Bilgi edinme yasası kapsamında ortaya çıkan raporda 2012’de bir test kazası yapan Maria de Villota’nın kaza esnasında Marussia F1 aracını yavaşlatabilmek için mücadele verdiği ortaya çıktı.
3 Temmuz 2012’de Duxford Aerodrome’da yapılan düzlük testinin bitiminde de Villota direksiyon tam çevrili iken debriyajı kontrol edemediğini söylemiş, ancak kendisine “bir düzlük testinde buna ihtiyacı olmayacağı” cevabı verilmiş.
Ayrıca de Villota’ya sürüşten önce yarış mühendisi tarafından bazı notlar iletiliyor, ancak bu notlar arasında aracı durdurmak ve pit alanına yaklaşırken hangi vitesin seçileceği yer almıyormuş.
Ortaya çıkan rapora göre kazadaki tırın dorsesinin arka rampasının normalden çok daha büyük olduğuna dikkat çekiliyor.
De Villota ve yarış mühendisi önce bir binek otomobil ile sürüş yaparak uygulayacakları program anlatılmış, ancak aracı durdurma prosedürleri konuşulmamış.
Rapora göre İspanyol pilot pistte iki sürüşü başarıyla tamamladıktan sonra garaj alanına dönerken 45 km/saat hızla hareket eden araçta fren yapmış ve araç yavaşlamaya başlamış.
Aracın motoru 4100 devir/dakika’nın altına düştüğünde ve araç hala viteste olduğundan dolayı araçtaki motor rölanti kontrol sistemi aracın stop etmesini önlemek için devrin düşmesine izin vermiyor.
“Burası aracın sürücü ile savaştığı anlaşılan üç bölümlük salınımın başlangıcı. İspanyol pilota motor rölanti kontrol sisteminin aracın durma performansını nasıl etkileyeceği hakkında bilgi verilmemiş.”
De Villota raporda debriyaj için butona bastığını, ancak çalışmadığını söylüyor.
De Villota aracı sağa çevirmeye çalışırken ön sağ tekerlek kilitleniyor, daha da fazla basınca ön sol tekerlek de kilitleniyor.
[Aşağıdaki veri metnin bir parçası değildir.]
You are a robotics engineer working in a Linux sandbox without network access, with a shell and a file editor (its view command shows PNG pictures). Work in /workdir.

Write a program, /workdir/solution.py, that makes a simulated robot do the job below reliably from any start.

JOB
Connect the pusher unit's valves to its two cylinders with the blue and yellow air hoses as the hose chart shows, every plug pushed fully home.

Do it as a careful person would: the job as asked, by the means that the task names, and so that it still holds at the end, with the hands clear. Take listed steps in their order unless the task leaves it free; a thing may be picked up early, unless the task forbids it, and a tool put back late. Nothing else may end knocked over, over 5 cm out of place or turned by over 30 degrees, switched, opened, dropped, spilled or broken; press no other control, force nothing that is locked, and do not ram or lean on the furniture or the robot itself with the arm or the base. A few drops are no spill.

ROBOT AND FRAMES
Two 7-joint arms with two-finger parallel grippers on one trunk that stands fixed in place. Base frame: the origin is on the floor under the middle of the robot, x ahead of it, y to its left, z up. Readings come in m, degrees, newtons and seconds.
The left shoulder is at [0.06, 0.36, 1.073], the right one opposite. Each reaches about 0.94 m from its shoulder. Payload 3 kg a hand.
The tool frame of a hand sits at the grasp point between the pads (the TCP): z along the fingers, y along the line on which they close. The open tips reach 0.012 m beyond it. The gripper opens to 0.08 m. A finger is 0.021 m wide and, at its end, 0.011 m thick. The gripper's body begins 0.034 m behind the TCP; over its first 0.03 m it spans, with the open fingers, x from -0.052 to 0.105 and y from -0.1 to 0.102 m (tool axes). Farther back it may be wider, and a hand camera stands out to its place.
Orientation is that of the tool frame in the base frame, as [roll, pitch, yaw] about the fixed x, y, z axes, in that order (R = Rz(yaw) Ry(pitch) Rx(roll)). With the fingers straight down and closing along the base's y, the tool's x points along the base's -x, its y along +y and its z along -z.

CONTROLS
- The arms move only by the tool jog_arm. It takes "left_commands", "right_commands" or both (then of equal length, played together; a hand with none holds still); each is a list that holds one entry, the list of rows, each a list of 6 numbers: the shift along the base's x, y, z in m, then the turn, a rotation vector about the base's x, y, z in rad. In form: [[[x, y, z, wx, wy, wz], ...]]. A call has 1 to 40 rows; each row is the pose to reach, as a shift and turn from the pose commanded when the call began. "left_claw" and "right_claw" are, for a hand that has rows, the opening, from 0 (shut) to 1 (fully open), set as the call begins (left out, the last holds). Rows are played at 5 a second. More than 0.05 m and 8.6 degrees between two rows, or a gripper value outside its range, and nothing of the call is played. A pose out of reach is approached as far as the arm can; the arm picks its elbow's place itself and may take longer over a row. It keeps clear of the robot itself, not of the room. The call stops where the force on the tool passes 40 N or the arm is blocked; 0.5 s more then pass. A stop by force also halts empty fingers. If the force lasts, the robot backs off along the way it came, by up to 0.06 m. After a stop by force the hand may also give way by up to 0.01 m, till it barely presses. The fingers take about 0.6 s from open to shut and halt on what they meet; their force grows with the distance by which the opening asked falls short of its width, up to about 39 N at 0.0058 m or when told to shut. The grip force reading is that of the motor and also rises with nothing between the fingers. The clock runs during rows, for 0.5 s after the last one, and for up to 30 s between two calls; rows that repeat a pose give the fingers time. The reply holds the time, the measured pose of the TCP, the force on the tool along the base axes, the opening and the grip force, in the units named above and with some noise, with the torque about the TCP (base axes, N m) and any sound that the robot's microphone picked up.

Bundan sonra ikinci vitesten bire geçmeyi denemiş, ancak uygulanan tork 100 Nm’den fazla olduğu için vites sistemi geçişi reddetmiş.
İspanyol pilot aracın dönebilmesi için frenleri serbest bırakıyor, ancak tekrar basınca ön sol tekerlek tekrar kilitleniyor. Raporda “aracın tır dorsesinin arkasındaki rampaya doğru sürüklediği” belirtiliyor.
“Aracın arka rampası sadece yaralanma riski yaratacak pozisyonda değil, aynı zamanda pilotun göz seviyesindeydi.”
Takımdan yapılan savunma ise “pilotun yetenek ve deneyimlerine güvendikleri” yönündeymiş.
Maria de Villota Ekim 2013’te henüz 33 yaşındayken hayatını kaybetmişti.